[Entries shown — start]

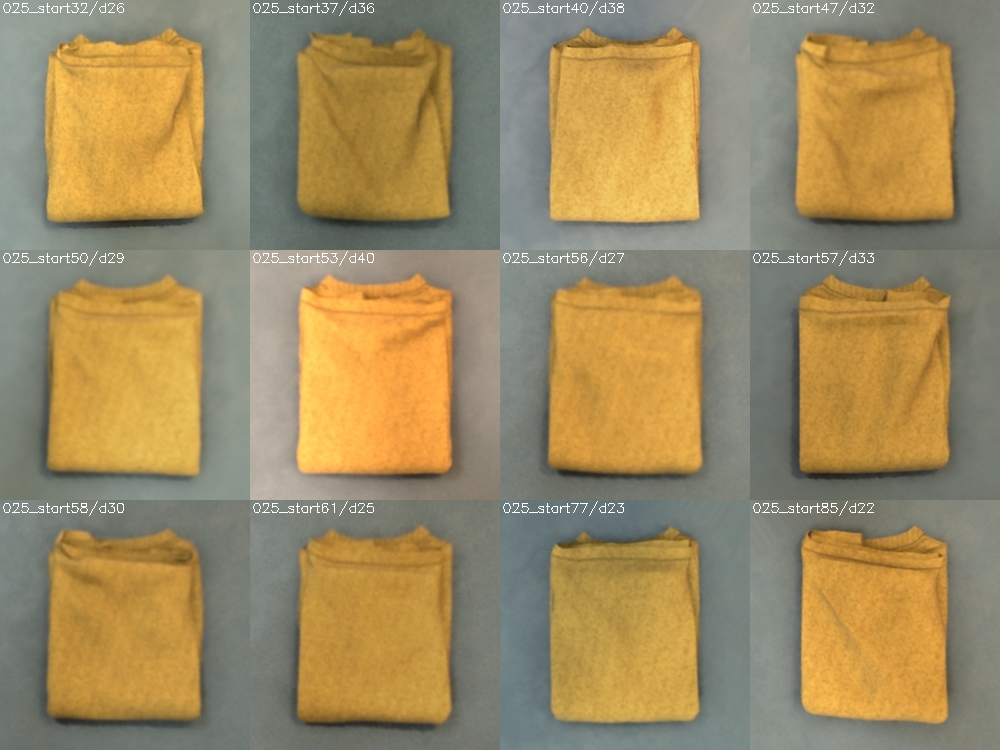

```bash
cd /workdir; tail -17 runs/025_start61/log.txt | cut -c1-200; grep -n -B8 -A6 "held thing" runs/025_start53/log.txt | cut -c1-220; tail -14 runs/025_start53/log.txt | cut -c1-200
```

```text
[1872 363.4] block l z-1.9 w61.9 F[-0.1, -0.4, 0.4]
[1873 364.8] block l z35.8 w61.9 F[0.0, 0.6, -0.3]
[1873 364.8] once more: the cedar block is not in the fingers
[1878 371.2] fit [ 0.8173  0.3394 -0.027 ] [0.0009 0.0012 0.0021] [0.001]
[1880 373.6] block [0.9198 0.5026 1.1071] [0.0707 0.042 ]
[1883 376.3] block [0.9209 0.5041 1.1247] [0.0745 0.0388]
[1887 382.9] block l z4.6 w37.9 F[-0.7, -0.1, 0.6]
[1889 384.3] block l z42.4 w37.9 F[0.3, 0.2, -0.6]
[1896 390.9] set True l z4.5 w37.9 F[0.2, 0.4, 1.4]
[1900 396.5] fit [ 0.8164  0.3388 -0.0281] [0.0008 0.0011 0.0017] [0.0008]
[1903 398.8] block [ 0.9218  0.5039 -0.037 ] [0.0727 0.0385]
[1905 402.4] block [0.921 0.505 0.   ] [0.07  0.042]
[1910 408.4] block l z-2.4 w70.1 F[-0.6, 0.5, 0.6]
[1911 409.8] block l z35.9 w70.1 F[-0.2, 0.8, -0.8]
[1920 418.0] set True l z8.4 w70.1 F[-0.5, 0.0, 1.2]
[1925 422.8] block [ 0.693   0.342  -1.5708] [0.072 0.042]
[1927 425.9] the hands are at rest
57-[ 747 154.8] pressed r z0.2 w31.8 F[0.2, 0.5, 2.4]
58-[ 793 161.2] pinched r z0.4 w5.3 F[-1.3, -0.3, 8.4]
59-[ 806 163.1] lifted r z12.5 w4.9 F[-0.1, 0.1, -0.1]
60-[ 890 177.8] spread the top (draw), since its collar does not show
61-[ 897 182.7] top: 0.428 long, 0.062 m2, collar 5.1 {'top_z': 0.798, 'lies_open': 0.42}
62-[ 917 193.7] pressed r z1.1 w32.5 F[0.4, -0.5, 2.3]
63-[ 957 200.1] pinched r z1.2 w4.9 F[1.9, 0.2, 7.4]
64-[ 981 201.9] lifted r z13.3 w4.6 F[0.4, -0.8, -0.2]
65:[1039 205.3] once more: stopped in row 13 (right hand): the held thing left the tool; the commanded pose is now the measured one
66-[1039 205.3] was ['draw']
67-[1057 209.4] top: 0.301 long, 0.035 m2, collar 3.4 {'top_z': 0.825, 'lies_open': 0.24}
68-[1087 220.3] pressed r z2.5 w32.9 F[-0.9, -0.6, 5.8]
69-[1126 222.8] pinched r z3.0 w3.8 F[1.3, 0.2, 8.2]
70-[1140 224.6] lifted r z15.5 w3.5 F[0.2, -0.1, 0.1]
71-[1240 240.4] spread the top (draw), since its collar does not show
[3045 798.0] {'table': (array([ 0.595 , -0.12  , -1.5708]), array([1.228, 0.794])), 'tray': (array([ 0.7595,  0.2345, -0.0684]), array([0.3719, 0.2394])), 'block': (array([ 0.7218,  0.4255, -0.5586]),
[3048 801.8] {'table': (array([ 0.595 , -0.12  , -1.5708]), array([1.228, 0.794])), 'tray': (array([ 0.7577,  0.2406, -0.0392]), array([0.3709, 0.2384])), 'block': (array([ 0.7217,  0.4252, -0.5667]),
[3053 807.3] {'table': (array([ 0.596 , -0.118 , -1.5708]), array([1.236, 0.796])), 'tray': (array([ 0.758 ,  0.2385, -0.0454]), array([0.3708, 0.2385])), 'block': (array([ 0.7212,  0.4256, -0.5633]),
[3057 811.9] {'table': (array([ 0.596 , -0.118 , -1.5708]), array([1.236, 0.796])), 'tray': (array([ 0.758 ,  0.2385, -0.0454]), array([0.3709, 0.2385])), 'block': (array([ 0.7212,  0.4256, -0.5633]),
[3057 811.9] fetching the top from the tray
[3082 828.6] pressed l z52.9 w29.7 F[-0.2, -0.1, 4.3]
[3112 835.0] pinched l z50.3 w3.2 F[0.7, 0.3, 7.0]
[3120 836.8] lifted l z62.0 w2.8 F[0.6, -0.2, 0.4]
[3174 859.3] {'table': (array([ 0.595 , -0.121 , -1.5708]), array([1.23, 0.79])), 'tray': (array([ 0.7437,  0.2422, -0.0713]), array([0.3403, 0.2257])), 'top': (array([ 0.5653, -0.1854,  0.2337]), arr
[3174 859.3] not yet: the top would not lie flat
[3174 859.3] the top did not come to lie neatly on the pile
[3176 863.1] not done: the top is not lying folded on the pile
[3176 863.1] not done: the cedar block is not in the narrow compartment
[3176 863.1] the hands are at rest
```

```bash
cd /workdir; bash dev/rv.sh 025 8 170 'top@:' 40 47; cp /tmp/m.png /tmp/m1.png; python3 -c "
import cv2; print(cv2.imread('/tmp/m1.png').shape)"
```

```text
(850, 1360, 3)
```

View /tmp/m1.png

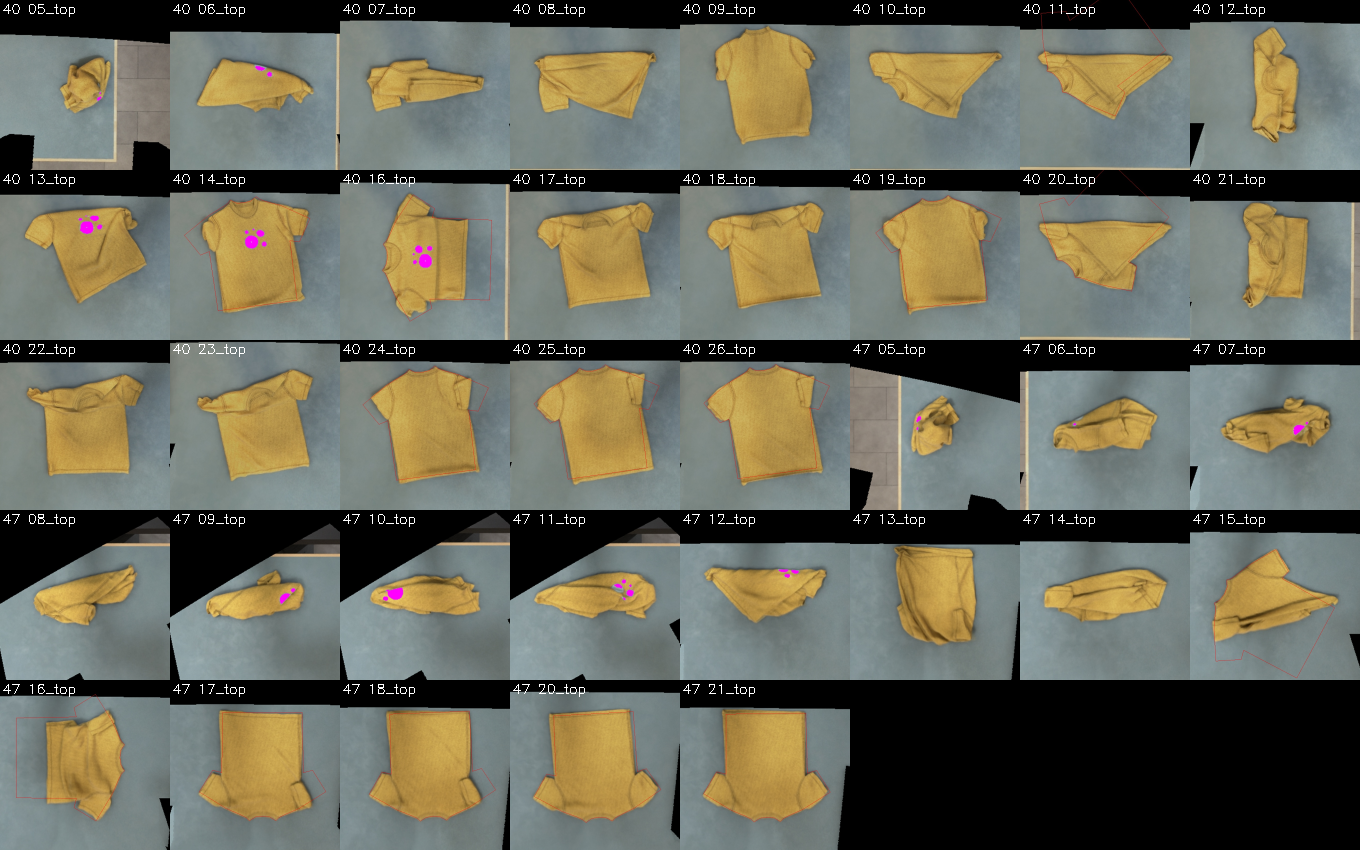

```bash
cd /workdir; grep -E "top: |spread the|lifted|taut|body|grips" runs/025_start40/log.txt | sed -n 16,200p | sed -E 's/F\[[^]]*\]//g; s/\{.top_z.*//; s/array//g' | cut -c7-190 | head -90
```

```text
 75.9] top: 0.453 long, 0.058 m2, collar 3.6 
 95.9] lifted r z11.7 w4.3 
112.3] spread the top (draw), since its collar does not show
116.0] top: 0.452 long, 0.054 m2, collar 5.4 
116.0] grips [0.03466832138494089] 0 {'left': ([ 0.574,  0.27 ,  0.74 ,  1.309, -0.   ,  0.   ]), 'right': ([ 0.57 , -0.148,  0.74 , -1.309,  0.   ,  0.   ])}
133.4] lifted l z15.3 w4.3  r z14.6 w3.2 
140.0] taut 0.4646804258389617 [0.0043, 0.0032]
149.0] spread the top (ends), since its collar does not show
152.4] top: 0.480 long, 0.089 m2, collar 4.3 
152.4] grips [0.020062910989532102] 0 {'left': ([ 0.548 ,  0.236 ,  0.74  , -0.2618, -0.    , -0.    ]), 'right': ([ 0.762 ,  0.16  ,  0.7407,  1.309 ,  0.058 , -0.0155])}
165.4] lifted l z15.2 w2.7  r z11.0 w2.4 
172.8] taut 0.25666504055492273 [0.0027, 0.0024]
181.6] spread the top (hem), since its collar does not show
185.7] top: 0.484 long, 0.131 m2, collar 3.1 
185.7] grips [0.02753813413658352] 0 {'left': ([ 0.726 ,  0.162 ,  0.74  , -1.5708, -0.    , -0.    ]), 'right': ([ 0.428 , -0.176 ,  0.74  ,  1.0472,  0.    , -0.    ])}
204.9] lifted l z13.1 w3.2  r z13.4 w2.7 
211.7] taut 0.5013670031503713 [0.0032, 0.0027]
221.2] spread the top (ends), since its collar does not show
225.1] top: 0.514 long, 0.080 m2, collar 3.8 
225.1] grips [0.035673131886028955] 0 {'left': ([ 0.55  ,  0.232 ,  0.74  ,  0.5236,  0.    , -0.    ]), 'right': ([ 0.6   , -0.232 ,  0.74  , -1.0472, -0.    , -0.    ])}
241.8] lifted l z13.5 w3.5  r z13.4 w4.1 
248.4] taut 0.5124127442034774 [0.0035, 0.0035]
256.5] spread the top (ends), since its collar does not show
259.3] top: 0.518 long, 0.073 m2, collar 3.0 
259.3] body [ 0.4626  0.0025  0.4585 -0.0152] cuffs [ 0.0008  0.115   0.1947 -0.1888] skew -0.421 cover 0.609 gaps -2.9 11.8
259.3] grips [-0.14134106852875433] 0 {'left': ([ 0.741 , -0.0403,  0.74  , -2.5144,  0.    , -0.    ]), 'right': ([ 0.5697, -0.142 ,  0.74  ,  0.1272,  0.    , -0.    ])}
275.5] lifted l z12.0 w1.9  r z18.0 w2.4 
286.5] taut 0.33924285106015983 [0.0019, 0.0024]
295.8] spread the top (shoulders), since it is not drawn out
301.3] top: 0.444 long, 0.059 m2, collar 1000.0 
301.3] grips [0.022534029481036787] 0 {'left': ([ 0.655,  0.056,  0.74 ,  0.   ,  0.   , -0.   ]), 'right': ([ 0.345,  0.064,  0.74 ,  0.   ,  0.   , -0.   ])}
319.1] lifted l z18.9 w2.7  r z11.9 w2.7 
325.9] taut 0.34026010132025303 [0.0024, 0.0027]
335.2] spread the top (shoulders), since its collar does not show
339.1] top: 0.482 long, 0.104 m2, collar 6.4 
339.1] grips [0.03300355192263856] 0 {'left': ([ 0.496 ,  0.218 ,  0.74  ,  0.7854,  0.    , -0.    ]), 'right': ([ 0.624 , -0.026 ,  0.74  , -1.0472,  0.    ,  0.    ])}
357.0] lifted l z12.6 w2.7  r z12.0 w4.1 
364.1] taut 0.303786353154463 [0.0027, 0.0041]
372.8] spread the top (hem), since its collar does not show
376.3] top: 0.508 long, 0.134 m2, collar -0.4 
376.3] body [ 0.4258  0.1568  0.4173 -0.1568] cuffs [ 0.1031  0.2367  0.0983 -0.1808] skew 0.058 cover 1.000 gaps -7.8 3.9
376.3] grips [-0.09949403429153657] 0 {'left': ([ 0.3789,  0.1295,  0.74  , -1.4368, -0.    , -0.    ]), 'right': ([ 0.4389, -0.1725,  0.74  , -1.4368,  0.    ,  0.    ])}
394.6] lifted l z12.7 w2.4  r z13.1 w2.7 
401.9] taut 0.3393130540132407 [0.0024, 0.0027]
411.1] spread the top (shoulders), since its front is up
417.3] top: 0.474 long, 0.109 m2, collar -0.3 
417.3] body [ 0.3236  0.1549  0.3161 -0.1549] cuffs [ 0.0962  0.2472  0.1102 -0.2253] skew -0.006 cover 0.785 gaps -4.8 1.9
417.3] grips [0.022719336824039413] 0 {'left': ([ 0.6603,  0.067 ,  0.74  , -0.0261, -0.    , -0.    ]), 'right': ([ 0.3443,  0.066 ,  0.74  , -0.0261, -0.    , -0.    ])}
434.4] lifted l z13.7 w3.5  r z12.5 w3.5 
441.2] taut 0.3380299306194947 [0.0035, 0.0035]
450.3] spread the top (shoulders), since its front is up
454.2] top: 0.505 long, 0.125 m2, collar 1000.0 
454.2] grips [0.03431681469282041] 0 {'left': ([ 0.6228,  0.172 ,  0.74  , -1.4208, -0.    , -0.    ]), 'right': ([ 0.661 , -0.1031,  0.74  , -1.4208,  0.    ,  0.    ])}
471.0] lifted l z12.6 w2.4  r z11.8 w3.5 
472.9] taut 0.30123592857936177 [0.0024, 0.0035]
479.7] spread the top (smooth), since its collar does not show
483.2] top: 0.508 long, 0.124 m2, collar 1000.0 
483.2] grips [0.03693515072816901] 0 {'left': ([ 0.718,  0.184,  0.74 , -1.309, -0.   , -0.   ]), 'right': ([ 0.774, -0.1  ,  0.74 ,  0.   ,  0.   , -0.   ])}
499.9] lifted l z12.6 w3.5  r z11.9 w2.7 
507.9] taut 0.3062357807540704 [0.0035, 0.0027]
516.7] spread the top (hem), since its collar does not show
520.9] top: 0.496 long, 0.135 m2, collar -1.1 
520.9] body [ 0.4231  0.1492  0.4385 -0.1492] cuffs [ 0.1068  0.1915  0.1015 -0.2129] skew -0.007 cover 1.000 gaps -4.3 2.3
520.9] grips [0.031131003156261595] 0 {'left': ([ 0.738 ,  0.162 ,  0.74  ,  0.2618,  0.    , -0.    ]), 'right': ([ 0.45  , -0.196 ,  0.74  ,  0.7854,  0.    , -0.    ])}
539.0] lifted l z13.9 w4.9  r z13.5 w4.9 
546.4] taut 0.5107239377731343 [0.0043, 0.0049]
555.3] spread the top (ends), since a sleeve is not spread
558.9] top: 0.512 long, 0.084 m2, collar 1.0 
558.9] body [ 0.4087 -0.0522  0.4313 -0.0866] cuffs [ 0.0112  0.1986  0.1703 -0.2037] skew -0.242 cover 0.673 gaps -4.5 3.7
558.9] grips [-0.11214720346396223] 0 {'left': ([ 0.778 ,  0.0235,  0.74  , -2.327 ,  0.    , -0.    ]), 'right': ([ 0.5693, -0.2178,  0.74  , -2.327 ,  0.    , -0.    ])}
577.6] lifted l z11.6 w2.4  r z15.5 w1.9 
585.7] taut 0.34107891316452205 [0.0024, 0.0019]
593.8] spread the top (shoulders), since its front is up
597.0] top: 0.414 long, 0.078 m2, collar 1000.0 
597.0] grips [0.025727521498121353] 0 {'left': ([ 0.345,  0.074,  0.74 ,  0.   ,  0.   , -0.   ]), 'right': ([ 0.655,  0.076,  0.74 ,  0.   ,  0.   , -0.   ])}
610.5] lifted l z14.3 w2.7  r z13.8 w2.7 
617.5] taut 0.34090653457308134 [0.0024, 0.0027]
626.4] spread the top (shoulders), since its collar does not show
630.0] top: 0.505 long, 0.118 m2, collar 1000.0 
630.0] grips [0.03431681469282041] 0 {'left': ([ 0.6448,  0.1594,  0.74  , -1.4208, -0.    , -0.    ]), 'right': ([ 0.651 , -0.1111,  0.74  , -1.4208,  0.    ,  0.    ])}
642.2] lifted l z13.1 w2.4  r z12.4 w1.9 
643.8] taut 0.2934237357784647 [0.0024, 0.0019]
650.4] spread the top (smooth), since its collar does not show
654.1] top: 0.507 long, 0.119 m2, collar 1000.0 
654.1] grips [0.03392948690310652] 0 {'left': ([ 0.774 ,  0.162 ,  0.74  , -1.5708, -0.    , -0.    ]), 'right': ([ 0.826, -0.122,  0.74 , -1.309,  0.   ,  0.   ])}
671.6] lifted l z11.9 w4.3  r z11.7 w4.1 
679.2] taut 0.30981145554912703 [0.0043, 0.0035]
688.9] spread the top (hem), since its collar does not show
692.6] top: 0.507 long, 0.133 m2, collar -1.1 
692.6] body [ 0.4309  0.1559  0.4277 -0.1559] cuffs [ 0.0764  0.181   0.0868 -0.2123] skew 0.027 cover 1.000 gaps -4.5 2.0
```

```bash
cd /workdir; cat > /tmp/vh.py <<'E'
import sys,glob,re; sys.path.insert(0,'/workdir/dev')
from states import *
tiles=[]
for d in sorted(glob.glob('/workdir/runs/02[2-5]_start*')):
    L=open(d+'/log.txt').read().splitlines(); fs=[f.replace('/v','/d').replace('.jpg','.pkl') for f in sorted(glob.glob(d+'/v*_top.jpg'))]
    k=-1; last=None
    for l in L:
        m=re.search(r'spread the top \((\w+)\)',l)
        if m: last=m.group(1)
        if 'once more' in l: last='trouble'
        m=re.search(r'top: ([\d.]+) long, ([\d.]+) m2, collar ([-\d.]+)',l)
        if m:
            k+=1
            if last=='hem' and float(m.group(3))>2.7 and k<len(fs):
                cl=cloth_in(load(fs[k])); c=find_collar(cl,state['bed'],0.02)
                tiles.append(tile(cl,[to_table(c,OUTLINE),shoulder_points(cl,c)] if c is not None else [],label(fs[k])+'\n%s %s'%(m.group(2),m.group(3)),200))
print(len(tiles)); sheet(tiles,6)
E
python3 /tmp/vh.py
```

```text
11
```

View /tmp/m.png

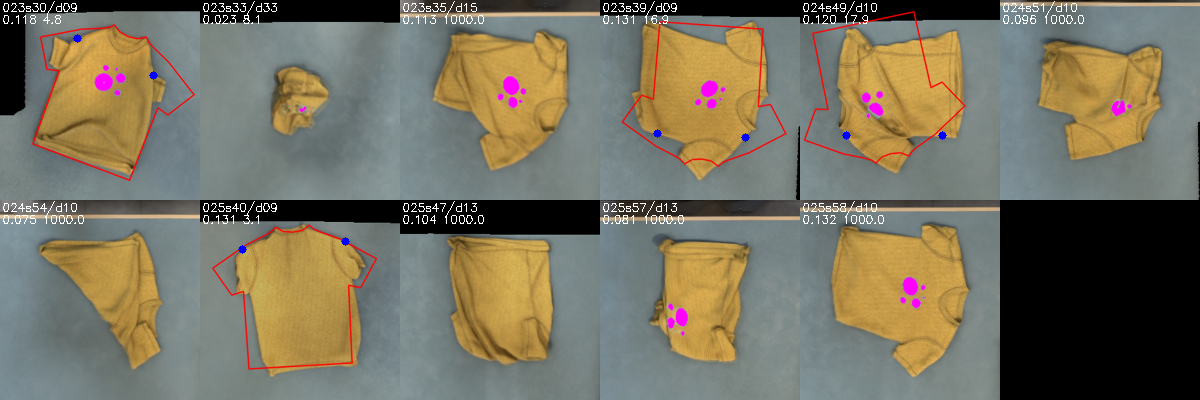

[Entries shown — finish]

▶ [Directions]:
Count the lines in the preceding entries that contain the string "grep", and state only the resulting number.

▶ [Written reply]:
2